Can you recommend a movie without telling anyone to actually see it? Because no sane, remotely tasteful person would tell you to watch Revenge (which opens today in select theaters and everywhere on demand). It’s a ludicrously gory, over-the-top, woman-on-a-rampage grindhouse film. It’s also a midnight movie for the #MeToo era, a radical provocation about female power from debut French filmmaker Coralie Fargeat—and I kind of loved it. Here is an exploitation film that turns exploitation upside down.

Serious caveats: To watch Revenge means withstanding buckets of blood, closeups of torn flesh, and gross-out body horror of the early–David Cronenberg variety. Plus the first 20 minutes or so are simple, old-fashioned exploitation: Jen, a beautiful young American woman played by the model-actress Matilda Lutz, is on a desert hunting vacation with three married French men, one of whom she’s sleeping with. She downs champagne, dances for them a tiny skirt, is raped, chased across the desert, pushed off a cliff, and left for dead.

Revenge opens May 11 in select theaters and everywhere on-demand.

Ew, right? The rape is off screen, but that’s a rare reprieve in a film that forces you to look at things you would rather not. Fargeat shoots her early scenes from a distinctly male-gaze point of view, lingering on Lutz’s body in honeyed light (the film’s palette is lovely, all sandblasted pastels and ocher-blue sky). But this is a set up: In the hour that follows the male gaze will be more or less wiped from the face of the earth.

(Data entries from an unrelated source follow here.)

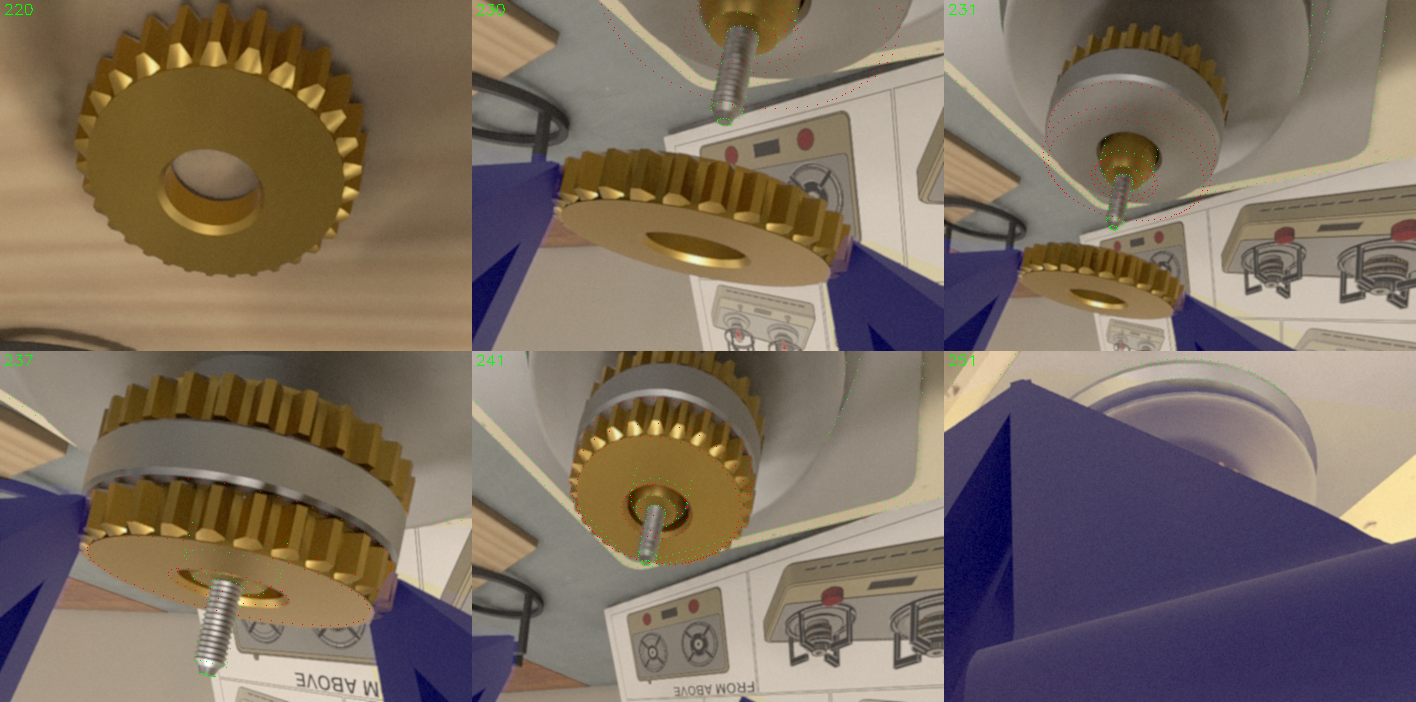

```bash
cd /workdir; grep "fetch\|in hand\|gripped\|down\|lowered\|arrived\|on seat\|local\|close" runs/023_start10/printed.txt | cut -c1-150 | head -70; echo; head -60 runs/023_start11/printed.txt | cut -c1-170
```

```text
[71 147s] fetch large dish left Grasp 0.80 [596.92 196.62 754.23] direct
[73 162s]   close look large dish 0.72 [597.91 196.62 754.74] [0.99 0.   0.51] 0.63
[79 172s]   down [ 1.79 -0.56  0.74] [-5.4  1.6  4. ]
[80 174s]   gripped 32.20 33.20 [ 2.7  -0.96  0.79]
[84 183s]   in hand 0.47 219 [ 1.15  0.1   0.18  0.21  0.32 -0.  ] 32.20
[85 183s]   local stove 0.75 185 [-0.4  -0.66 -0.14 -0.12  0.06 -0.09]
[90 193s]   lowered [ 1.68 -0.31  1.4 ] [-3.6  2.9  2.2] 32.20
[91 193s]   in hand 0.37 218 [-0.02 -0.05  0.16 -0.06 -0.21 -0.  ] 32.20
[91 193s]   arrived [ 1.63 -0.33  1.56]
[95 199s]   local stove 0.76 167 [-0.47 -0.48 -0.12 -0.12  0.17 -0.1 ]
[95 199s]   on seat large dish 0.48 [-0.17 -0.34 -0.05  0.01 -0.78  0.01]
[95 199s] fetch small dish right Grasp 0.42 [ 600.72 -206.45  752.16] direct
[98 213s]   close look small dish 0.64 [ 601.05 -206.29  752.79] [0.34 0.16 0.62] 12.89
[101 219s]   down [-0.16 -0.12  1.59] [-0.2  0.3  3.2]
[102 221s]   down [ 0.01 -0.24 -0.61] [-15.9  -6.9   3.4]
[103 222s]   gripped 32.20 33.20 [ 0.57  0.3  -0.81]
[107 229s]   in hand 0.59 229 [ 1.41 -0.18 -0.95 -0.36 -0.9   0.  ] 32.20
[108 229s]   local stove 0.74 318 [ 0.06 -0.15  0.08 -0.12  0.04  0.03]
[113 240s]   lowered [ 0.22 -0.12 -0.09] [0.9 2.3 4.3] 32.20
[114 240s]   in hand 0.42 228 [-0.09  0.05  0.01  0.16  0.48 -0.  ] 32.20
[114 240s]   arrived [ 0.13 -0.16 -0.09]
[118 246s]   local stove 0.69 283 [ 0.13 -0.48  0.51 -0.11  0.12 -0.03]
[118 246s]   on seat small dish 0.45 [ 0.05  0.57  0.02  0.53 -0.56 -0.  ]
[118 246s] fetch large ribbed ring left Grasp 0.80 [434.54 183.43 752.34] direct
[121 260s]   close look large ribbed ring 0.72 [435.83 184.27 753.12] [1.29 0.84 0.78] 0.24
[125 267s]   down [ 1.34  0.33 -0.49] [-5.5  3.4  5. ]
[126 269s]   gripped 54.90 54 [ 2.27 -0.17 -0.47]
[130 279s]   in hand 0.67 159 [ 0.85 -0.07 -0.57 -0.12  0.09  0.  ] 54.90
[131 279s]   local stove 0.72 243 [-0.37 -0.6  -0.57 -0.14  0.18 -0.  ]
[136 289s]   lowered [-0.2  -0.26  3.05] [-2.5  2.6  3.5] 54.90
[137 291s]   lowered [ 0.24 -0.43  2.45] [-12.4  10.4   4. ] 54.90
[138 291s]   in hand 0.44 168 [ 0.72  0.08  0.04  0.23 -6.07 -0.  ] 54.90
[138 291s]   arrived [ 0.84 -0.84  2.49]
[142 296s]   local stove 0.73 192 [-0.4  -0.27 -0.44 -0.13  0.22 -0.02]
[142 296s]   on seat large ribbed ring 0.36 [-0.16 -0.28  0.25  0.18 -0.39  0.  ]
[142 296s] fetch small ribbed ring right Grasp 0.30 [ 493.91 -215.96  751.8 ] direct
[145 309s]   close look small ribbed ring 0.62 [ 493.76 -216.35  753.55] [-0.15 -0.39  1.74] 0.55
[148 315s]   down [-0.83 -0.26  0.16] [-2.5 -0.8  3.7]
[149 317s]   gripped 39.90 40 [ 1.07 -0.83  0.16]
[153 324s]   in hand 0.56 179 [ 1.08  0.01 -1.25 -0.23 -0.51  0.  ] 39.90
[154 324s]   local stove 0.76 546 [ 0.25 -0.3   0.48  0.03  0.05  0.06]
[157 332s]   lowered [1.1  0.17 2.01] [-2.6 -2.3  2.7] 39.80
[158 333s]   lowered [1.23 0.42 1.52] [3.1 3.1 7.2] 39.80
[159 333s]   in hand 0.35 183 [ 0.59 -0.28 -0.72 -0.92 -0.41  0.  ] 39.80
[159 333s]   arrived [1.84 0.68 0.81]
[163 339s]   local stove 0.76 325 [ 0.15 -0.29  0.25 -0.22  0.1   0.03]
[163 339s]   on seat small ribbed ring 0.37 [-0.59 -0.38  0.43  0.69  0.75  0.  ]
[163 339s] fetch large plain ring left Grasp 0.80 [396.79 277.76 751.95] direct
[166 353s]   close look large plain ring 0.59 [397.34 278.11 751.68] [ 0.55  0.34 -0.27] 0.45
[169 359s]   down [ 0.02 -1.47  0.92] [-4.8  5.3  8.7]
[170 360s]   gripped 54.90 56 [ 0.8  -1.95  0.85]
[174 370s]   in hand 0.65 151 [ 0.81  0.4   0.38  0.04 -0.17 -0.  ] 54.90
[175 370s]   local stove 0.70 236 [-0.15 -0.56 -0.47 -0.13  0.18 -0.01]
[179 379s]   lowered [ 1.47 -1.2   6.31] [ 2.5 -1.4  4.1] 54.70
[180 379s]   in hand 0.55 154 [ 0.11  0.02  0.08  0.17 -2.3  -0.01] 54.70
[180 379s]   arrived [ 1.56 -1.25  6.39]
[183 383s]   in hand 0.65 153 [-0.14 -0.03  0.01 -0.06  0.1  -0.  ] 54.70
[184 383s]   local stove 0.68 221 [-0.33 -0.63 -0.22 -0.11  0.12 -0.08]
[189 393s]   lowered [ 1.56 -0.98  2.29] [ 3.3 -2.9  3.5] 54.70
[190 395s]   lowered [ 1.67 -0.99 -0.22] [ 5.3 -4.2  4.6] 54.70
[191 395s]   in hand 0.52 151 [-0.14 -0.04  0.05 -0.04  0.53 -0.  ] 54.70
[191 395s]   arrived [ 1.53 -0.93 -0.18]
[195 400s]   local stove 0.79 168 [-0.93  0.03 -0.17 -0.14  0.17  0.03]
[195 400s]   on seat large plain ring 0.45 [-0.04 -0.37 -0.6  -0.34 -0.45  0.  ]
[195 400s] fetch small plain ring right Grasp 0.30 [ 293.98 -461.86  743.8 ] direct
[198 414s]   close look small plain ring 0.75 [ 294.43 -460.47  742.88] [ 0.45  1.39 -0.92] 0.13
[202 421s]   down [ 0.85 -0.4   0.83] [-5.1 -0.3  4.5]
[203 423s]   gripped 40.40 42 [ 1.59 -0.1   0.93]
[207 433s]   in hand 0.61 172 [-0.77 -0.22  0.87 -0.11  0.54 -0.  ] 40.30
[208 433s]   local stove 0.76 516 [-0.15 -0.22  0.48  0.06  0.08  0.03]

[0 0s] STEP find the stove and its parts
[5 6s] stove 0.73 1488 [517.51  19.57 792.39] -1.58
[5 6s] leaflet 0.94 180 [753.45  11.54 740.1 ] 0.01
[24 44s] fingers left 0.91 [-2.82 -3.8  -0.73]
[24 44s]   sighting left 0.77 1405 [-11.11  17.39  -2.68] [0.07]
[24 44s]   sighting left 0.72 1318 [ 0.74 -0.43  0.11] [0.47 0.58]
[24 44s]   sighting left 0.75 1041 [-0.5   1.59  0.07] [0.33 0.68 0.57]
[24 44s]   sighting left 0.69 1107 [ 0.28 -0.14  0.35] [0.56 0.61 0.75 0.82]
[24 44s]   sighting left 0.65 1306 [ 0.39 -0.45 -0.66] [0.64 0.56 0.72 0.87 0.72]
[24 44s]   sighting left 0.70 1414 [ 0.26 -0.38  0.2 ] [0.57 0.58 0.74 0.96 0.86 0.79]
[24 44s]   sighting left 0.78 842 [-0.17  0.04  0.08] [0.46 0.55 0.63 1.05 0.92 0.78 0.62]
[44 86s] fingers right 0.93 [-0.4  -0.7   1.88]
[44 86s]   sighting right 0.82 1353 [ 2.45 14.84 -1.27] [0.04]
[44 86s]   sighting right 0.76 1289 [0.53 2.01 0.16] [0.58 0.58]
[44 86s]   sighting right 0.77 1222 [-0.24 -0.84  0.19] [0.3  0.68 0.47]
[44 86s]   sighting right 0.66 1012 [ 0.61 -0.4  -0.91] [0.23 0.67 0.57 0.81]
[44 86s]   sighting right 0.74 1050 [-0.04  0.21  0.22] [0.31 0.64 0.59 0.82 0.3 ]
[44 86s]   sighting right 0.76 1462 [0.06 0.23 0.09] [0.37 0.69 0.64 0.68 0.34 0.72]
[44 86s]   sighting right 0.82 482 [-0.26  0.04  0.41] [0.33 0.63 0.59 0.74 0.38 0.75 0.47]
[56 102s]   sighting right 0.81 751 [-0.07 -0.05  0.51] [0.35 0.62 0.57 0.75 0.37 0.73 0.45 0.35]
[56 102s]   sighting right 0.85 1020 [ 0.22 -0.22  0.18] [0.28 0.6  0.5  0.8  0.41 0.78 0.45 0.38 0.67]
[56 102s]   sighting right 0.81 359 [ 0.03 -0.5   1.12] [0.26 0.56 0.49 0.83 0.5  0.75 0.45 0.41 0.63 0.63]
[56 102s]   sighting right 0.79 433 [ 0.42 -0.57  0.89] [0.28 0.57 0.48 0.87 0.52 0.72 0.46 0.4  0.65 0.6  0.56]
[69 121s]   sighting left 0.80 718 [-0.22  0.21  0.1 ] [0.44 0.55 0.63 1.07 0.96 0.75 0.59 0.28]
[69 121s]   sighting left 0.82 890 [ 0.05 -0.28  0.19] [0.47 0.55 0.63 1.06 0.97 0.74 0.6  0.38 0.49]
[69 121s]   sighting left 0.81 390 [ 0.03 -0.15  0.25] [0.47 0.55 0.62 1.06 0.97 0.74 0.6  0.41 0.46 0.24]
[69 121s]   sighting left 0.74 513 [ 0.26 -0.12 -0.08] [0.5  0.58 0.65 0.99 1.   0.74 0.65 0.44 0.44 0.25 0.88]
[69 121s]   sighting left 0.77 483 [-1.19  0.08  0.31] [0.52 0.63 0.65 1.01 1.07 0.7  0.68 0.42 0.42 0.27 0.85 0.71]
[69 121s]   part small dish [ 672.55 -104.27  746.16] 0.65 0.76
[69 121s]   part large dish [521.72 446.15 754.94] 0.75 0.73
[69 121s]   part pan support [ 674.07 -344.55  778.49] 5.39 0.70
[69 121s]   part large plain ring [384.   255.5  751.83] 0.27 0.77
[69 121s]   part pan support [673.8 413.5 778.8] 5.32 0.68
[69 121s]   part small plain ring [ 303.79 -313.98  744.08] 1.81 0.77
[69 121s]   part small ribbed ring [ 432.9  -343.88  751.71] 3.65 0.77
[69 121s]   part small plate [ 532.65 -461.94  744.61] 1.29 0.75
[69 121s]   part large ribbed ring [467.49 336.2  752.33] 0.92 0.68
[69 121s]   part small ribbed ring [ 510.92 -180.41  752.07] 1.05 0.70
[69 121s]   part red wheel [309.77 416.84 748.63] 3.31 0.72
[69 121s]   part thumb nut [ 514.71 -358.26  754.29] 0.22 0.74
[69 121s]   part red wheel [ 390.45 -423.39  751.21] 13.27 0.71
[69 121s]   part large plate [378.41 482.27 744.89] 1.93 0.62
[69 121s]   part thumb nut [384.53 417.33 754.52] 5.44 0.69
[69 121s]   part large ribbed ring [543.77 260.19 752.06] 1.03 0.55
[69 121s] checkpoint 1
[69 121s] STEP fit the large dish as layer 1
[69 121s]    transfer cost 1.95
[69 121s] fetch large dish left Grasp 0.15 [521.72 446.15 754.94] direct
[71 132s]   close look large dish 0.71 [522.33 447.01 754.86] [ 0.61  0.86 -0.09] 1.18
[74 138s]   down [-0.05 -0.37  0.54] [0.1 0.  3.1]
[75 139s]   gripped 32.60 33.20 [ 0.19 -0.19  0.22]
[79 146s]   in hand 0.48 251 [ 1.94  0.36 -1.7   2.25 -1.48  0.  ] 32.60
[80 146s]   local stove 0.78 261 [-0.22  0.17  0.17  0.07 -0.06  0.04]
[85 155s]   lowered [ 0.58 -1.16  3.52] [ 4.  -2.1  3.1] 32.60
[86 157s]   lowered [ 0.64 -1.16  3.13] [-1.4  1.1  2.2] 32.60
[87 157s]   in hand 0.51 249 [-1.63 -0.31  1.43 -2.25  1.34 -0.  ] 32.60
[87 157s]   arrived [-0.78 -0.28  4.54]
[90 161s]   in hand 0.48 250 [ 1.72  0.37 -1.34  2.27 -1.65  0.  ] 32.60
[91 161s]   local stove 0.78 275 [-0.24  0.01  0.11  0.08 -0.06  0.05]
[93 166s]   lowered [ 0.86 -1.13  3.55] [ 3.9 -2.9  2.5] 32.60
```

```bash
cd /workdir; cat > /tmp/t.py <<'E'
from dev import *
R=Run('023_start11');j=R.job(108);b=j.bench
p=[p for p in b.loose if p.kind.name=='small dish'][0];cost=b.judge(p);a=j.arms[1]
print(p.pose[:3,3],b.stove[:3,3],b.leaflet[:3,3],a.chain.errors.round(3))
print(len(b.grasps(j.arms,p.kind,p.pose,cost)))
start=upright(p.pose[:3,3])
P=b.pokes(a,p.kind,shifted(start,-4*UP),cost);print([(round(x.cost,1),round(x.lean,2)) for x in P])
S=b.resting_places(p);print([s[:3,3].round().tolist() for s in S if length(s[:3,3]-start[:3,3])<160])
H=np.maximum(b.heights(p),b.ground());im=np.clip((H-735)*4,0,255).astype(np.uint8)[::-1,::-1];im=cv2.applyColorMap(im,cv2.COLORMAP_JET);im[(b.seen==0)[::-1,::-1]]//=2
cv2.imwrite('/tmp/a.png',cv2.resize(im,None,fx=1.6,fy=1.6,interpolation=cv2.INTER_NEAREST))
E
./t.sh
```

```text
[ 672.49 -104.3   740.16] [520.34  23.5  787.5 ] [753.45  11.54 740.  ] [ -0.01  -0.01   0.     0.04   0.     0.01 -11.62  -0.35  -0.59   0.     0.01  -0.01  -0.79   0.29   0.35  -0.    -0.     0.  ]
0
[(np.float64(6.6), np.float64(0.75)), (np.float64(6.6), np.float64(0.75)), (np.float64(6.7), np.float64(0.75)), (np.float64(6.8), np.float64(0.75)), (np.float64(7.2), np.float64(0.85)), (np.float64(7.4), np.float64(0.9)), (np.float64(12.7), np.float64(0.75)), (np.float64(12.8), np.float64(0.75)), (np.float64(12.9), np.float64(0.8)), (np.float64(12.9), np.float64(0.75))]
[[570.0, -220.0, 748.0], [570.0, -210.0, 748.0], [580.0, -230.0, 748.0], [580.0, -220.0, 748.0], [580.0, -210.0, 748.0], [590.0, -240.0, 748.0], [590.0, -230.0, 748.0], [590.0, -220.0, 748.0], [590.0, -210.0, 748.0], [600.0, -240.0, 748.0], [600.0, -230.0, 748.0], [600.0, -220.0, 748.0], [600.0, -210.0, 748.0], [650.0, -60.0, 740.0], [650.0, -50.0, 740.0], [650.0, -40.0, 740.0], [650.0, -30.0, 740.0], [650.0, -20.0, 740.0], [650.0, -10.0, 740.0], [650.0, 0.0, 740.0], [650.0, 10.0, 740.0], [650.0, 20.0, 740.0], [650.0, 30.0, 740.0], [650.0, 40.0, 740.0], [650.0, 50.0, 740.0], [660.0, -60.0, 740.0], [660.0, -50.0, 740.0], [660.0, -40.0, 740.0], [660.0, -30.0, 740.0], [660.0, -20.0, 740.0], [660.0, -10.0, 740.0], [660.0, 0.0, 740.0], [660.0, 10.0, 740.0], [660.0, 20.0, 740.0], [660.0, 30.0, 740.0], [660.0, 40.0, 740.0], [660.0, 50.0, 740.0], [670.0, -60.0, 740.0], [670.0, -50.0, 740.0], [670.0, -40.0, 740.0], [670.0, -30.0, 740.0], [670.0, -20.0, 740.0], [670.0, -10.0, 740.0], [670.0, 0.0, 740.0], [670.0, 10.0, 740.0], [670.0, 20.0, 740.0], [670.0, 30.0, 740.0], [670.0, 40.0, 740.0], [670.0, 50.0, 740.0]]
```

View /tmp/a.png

Nothing here is subtle. Jen transforms from victim into rampaging killer after being impaled on a spearlike branch, which extrudes priapically from her lower abdomen. When she finally extracts it—on peyote (don’t ask)—she seals her gaping wound by campfire, Rambo-style, with a red-hot beer can emblazoned with the image of a phoenix.

A still from Revenge.

Meanwhile the men realize she’s maybe not dead and head out by SUV, ATV, and motorbike to finish her off. Jen turns the tables on them one by one via hunting knife and shotgun. Amid the juvenile gore (head explosions, ears blown off, a foot sliced open) Fargeat crafts scenes of exquisite suspense and ably upends convention by turning macho men into vulnerable victims. Have you ever seen an action film which climaxes with a clothed woman hunting down a fully nude man? That’s the final 15 minutes of Revenge—dueling shotguns, gallons of blood, abundant penis. Call it the female gaze.